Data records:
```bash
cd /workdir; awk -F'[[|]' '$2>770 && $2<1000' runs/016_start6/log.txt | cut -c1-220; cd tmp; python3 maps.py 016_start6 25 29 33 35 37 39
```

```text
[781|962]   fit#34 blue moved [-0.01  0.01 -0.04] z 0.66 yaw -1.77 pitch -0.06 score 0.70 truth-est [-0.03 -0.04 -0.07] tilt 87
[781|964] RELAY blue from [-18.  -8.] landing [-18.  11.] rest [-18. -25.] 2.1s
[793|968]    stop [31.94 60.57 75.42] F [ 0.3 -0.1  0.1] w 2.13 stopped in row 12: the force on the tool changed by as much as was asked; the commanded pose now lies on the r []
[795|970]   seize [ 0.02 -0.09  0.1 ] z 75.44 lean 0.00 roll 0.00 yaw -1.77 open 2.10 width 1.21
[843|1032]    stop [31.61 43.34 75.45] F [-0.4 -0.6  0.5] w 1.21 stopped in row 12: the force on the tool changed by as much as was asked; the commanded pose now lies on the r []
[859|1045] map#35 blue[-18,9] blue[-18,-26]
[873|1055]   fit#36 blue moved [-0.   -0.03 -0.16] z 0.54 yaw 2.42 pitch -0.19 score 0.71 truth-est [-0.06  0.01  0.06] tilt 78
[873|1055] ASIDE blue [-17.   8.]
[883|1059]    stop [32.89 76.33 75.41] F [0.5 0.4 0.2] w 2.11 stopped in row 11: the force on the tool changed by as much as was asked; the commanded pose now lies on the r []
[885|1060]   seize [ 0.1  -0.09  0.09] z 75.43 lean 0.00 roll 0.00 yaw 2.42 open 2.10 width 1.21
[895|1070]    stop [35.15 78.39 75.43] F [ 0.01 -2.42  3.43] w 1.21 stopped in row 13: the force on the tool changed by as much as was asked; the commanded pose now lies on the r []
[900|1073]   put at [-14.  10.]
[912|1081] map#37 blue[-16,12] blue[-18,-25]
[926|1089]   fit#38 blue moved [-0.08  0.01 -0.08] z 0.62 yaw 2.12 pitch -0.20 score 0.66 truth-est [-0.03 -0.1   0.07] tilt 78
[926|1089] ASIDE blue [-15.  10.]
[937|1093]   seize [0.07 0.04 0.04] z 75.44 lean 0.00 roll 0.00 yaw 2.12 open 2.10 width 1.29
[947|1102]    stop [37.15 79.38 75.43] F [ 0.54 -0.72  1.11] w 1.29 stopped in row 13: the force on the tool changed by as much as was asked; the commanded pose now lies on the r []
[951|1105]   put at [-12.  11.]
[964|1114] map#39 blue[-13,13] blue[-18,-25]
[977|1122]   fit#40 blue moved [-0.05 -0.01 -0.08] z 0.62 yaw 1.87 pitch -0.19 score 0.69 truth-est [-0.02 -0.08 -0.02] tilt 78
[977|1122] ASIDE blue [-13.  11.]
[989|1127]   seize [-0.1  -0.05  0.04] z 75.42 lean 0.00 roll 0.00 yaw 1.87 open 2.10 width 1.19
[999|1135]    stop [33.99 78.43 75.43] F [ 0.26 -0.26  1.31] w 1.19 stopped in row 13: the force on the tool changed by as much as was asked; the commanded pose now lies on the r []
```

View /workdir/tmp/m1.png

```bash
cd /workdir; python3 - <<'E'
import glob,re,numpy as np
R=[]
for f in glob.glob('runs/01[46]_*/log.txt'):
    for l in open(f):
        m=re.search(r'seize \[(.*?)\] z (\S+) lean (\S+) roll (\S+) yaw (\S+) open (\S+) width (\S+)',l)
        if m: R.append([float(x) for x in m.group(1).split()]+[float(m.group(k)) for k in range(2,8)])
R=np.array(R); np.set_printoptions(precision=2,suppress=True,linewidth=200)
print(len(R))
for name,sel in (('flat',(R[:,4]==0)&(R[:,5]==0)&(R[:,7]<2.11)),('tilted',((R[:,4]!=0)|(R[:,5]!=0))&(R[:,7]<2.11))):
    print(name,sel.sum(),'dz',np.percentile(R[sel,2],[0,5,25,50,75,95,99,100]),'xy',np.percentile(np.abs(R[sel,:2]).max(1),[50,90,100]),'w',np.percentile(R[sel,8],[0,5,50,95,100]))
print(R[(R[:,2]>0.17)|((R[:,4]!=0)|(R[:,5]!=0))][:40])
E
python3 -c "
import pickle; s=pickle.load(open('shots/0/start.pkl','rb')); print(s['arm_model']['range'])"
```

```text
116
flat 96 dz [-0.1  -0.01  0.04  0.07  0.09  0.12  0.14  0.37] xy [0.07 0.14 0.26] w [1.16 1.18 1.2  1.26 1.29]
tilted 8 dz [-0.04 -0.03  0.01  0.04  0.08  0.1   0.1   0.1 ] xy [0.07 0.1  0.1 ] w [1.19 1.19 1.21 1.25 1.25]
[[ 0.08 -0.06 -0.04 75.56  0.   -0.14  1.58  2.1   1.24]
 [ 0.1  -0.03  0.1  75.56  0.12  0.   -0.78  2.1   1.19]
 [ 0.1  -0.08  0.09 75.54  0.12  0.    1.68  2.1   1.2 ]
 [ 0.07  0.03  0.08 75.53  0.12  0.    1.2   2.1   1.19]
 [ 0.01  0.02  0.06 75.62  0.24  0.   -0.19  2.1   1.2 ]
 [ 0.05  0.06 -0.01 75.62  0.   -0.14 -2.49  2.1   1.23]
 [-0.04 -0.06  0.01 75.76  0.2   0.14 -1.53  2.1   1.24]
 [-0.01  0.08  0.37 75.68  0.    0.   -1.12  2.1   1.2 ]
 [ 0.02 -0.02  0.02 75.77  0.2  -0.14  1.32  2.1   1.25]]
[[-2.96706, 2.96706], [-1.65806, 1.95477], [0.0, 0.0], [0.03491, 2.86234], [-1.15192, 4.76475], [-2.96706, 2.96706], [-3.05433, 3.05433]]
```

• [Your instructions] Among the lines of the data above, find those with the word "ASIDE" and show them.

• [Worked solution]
[873|1055] ASIDE blue [-17.   8.]
[926|1089] ASIDE blue [-15.  10.]
[977|1122] ASIDE blue [-13.  11.]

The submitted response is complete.